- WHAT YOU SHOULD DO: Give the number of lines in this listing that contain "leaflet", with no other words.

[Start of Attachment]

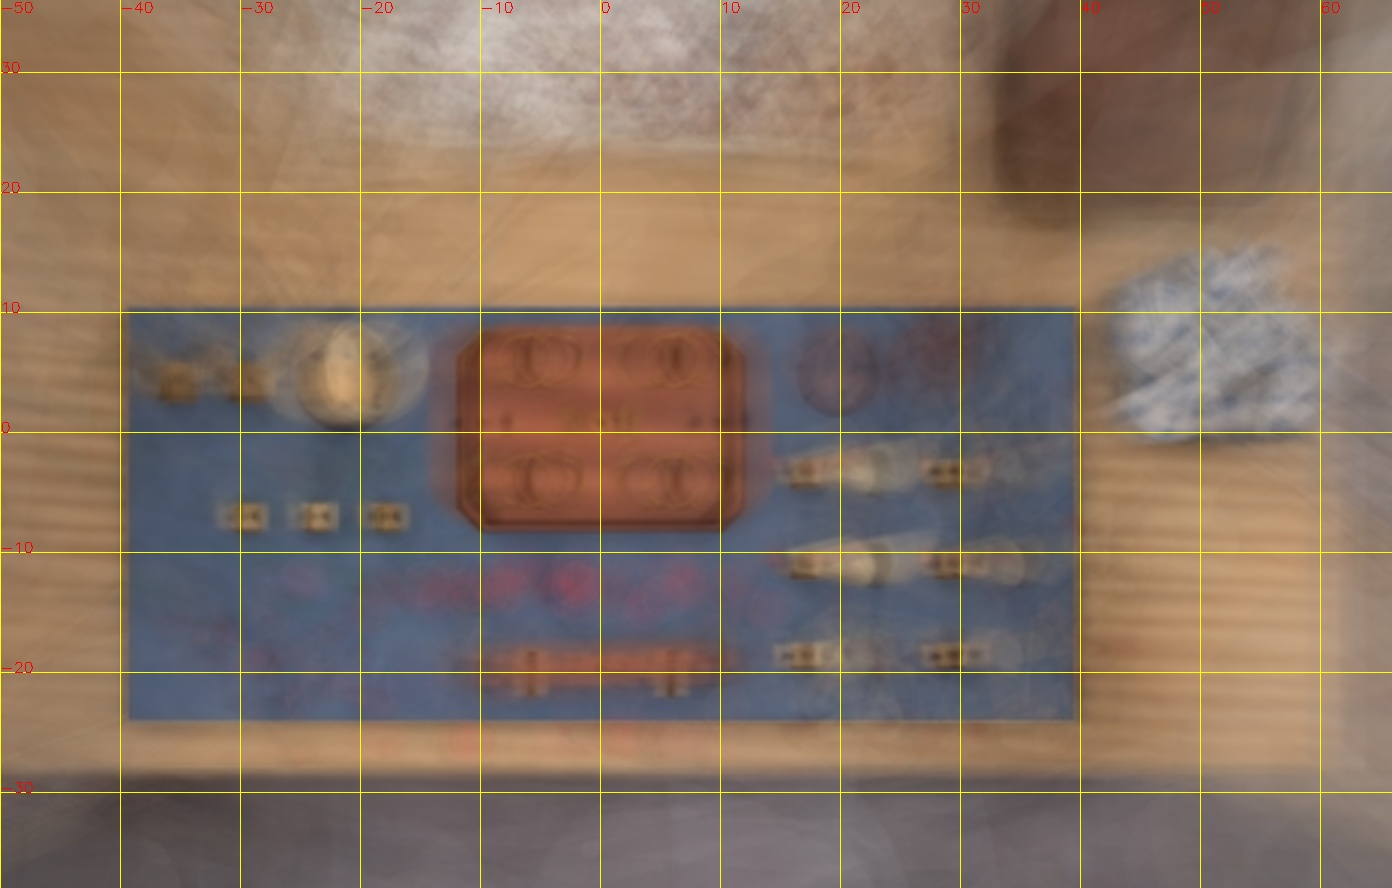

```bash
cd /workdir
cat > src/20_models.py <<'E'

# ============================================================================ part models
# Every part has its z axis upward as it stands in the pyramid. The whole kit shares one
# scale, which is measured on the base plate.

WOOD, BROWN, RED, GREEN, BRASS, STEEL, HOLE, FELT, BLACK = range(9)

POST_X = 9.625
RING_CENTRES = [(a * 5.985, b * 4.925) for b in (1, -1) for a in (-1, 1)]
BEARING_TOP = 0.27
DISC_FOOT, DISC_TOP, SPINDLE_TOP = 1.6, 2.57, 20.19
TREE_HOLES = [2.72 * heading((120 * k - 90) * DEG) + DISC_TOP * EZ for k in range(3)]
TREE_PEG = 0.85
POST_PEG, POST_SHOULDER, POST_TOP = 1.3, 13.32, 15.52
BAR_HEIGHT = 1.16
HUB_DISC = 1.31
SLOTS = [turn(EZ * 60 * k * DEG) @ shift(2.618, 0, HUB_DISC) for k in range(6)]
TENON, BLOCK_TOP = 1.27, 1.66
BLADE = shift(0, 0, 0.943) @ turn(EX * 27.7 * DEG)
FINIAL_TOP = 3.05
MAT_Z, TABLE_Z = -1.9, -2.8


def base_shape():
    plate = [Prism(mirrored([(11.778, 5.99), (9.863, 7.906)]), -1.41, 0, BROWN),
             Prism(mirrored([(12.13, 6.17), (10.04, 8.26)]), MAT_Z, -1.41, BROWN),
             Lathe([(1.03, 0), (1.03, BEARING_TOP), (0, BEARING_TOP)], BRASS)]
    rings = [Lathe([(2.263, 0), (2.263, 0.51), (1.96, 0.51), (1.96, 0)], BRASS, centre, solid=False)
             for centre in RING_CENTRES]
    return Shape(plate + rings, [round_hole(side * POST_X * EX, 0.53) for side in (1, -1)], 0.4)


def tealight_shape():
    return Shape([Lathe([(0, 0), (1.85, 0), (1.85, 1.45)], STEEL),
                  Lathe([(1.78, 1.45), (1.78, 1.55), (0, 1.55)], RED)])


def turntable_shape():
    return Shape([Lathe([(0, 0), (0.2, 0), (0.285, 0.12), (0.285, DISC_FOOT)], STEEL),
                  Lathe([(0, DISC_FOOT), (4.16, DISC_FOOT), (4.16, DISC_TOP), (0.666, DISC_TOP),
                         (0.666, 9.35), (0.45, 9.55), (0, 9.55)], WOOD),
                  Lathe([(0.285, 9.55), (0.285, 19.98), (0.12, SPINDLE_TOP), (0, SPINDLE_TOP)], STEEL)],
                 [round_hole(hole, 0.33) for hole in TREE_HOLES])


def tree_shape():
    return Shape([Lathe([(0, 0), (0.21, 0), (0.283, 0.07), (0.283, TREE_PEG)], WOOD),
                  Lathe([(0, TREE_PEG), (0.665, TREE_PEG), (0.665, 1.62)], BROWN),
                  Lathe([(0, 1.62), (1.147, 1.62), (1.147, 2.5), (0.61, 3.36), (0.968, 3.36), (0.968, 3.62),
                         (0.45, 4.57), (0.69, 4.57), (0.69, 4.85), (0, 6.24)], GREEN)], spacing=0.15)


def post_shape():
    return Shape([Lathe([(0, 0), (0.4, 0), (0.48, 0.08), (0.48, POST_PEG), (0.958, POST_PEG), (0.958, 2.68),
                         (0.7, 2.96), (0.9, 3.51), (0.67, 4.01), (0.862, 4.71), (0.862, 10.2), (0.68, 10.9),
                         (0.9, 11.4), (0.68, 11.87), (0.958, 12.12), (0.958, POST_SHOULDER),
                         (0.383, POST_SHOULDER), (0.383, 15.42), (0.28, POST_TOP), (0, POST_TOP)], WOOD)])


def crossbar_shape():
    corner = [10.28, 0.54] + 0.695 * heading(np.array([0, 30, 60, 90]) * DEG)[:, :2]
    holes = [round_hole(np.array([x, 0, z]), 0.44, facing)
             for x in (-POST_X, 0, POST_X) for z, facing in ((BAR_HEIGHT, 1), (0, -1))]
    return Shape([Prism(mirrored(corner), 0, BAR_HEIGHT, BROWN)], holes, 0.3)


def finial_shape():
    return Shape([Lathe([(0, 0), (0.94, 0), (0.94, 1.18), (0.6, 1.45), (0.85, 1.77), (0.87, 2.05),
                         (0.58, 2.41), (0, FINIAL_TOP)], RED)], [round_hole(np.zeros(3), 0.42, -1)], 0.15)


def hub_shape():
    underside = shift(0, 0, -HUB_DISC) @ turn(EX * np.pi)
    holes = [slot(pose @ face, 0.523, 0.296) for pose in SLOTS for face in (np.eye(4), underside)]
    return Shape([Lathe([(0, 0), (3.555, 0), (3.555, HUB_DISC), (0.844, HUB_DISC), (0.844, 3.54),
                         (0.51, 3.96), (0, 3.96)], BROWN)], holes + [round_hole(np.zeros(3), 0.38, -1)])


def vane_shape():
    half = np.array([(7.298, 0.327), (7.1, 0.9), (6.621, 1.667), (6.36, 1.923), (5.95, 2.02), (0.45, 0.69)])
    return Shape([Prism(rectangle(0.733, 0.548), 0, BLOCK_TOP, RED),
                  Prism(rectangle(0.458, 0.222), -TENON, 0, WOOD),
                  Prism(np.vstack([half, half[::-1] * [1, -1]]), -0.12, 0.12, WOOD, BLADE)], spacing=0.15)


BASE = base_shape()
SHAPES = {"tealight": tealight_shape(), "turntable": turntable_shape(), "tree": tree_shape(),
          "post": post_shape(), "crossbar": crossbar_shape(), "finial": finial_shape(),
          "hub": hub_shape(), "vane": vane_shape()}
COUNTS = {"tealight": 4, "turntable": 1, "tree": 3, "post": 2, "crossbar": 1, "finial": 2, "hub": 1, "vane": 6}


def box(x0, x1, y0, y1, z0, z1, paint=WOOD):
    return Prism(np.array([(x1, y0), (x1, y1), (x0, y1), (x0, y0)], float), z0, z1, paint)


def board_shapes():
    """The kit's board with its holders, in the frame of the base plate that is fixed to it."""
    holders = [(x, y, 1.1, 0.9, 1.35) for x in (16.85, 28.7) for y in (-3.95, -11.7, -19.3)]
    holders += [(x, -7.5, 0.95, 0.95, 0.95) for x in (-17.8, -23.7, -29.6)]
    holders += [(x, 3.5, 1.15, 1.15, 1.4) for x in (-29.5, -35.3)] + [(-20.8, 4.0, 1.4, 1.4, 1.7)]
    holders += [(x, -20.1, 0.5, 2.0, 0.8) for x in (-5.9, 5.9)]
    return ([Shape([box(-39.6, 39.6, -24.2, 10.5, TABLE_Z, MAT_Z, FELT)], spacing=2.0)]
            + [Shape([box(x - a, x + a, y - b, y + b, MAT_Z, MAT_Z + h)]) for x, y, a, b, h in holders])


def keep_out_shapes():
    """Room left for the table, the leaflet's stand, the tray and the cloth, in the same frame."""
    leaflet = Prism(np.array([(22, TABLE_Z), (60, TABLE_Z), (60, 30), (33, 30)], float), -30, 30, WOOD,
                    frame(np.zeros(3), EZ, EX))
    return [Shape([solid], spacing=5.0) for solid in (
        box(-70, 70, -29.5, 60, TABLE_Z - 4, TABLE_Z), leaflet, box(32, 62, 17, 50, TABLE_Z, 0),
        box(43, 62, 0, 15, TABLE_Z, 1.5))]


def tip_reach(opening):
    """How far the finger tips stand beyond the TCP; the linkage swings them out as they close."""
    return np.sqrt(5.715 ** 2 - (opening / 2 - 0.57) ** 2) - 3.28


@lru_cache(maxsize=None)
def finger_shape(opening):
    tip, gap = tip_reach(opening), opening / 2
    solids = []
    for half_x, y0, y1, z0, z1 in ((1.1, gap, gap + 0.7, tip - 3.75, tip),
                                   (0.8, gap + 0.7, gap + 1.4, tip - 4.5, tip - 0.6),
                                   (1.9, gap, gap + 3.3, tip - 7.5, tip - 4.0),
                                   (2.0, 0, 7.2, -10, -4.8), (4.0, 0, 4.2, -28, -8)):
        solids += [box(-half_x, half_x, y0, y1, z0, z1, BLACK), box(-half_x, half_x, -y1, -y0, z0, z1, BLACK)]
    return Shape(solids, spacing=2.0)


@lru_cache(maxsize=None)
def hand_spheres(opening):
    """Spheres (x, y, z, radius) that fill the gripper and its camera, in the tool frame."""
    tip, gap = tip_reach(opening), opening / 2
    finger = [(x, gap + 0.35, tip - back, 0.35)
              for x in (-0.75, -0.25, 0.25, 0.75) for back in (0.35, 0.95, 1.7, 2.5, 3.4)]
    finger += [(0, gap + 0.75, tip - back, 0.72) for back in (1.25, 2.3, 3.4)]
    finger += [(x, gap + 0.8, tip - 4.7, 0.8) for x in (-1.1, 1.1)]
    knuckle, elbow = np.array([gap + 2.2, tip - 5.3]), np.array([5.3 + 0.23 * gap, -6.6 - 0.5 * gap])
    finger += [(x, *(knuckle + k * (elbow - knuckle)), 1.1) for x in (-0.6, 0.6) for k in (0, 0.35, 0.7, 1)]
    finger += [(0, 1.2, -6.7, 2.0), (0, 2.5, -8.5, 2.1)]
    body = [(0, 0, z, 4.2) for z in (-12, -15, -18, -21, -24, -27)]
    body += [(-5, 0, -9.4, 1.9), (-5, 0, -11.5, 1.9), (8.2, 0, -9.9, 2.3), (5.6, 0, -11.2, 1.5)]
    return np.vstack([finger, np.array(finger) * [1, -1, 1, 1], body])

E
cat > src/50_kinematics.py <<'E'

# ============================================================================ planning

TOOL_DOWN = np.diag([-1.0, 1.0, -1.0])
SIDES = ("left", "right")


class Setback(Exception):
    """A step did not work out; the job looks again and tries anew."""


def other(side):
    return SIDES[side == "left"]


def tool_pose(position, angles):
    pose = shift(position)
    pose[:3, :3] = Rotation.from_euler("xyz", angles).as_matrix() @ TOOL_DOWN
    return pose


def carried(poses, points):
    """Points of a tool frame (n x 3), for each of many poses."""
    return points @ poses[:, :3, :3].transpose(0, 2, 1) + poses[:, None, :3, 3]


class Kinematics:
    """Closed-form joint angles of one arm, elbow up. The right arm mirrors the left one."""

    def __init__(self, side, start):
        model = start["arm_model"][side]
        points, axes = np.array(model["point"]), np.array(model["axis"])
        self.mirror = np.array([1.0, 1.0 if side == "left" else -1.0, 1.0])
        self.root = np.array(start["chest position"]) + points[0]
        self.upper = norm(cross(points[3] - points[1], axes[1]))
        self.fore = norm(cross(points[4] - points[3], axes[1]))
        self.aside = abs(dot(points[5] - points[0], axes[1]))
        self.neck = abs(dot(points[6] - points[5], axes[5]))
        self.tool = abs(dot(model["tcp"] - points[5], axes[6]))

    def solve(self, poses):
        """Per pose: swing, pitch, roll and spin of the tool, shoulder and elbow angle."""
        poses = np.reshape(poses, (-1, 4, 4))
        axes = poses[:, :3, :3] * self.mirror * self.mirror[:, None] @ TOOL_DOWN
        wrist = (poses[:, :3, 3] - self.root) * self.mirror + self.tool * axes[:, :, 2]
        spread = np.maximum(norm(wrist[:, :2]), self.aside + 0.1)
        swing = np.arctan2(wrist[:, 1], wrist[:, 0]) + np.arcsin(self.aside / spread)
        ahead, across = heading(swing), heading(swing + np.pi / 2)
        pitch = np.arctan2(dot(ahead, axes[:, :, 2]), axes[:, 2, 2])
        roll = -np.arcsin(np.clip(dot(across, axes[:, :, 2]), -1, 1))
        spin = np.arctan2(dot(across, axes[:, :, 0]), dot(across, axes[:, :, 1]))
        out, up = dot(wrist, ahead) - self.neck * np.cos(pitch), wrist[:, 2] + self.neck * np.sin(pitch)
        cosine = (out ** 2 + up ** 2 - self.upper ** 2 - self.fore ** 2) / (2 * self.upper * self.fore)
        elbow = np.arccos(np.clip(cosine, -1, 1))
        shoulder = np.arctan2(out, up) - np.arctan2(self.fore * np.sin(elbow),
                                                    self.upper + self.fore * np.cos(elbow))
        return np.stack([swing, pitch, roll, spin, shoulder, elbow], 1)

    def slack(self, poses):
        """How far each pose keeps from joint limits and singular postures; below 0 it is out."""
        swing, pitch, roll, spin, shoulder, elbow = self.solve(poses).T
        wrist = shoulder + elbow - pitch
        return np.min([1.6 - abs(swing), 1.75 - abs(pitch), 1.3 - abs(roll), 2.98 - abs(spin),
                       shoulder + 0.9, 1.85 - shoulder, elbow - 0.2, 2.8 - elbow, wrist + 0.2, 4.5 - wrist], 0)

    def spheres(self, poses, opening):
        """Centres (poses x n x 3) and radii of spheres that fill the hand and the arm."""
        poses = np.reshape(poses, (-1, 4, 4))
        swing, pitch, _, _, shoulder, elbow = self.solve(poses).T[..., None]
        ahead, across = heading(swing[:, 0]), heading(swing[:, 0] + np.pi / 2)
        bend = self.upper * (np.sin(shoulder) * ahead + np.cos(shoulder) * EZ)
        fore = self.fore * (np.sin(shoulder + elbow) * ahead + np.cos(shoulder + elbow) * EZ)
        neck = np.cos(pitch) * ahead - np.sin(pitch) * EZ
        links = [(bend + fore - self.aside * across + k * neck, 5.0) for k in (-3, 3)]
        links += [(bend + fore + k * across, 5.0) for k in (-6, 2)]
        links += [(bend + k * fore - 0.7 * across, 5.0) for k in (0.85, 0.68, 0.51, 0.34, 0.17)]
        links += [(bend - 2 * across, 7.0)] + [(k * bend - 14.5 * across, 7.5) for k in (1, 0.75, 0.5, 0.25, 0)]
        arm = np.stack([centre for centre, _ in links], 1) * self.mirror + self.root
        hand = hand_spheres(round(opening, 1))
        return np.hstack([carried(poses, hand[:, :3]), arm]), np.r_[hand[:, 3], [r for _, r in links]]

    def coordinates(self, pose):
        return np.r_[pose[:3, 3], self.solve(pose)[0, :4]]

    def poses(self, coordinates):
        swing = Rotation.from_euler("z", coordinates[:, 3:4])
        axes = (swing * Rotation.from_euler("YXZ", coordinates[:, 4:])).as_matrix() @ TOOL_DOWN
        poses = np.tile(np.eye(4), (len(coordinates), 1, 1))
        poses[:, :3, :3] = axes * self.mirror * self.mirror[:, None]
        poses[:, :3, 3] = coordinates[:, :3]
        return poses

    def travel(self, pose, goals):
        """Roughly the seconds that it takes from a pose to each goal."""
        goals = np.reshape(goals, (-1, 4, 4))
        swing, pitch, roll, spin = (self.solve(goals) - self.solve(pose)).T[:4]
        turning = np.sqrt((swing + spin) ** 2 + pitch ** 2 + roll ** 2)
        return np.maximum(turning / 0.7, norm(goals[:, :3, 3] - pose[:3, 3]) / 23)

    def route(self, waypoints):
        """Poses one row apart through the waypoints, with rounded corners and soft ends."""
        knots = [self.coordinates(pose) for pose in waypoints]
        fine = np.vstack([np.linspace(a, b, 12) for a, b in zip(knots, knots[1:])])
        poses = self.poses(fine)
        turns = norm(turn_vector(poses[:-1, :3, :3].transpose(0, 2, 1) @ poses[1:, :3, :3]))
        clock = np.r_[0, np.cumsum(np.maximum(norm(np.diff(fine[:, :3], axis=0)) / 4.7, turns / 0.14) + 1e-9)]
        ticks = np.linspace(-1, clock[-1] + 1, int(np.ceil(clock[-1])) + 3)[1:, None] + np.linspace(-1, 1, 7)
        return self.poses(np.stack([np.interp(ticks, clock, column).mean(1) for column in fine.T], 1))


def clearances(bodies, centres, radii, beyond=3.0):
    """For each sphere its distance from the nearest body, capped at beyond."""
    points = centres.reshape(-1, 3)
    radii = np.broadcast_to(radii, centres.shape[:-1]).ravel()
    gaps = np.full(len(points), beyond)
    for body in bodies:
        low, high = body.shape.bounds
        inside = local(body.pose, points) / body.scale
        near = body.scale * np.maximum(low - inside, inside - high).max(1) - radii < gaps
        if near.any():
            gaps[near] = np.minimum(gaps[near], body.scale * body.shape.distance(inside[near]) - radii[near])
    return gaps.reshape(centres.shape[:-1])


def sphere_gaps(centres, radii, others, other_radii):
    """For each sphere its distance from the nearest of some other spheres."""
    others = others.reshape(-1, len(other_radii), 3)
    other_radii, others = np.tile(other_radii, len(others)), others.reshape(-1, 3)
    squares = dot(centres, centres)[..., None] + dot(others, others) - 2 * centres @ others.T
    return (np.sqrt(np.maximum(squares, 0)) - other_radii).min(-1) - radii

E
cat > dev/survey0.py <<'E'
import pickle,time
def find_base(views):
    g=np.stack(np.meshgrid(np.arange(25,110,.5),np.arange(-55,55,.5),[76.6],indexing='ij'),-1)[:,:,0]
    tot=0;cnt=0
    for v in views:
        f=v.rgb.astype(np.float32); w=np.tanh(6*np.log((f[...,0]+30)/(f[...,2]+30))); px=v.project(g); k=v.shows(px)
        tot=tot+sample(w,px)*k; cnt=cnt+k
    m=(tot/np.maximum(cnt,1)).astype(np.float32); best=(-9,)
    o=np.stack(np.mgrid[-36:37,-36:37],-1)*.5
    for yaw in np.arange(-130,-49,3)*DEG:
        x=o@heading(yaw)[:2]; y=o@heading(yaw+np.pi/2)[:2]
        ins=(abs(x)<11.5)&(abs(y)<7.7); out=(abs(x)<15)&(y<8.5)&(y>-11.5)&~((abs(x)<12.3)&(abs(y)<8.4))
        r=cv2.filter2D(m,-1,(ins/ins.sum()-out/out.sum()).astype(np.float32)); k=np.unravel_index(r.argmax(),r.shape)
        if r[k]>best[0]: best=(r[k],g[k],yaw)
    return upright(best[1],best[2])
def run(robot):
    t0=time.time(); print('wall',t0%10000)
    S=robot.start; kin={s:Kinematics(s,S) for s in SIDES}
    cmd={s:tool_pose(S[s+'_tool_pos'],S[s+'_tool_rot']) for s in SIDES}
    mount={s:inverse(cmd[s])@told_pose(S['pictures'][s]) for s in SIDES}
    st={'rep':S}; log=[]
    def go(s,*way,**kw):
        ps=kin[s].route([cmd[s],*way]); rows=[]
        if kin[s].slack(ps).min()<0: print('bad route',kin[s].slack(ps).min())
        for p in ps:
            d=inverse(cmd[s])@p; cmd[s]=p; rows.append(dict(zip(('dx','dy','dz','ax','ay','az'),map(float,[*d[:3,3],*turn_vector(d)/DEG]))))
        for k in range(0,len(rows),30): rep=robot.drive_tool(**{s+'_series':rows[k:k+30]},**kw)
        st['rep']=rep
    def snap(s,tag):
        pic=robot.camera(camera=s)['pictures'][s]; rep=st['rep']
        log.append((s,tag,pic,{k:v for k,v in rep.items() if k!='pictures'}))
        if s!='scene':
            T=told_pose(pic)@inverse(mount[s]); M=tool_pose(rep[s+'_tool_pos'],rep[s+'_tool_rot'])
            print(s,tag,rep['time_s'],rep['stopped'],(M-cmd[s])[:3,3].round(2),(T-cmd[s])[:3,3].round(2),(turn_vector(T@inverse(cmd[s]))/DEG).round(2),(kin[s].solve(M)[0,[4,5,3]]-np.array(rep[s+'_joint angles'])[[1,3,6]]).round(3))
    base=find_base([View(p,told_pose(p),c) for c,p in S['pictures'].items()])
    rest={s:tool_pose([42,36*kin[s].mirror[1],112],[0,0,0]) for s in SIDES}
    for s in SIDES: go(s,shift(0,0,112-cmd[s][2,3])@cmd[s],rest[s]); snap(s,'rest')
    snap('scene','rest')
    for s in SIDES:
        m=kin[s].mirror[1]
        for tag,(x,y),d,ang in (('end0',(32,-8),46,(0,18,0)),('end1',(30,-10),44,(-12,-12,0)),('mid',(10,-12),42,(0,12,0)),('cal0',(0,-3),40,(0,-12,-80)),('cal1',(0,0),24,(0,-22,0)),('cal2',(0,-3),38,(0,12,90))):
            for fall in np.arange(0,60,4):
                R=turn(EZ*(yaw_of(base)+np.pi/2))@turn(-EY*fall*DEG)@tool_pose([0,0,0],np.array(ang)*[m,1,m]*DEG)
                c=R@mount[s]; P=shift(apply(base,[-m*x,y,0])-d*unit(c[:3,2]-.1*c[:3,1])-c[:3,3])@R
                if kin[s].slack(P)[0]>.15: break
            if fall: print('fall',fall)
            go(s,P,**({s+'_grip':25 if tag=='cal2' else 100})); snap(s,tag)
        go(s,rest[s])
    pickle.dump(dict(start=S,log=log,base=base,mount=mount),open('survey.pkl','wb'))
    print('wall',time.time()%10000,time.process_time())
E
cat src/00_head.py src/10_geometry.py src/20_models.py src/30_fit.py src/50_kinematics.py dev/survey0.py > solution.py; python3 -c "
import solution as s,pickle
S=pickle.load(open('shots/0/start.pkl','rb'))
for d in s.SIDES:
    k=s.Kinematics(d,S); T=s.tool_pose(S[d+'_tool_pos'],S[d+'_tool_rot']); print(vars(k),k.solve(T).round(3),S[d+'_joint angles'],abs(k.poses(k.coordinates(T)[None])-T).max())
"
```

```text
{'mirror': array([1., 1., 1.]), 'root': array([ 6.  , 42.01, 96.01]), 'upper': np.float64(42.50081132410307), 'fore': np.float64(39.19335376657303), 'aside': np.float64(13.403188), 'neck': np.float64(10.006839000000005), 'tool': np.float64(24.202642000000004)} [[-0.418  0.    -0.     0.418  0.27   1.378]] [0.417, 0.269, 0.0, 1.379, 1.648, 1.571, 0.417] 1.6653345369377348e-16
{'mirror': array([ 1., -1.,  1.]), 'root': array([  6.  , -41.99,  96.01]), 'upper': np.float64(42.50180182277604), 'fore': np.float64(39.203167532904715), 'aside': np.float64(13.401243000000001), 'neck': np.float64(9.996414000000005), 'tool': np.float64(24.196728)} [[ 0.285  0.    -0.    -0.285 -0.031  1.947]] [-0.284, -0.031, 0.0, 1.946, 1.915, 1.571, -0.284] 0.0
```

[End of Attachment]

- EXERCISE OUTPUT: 3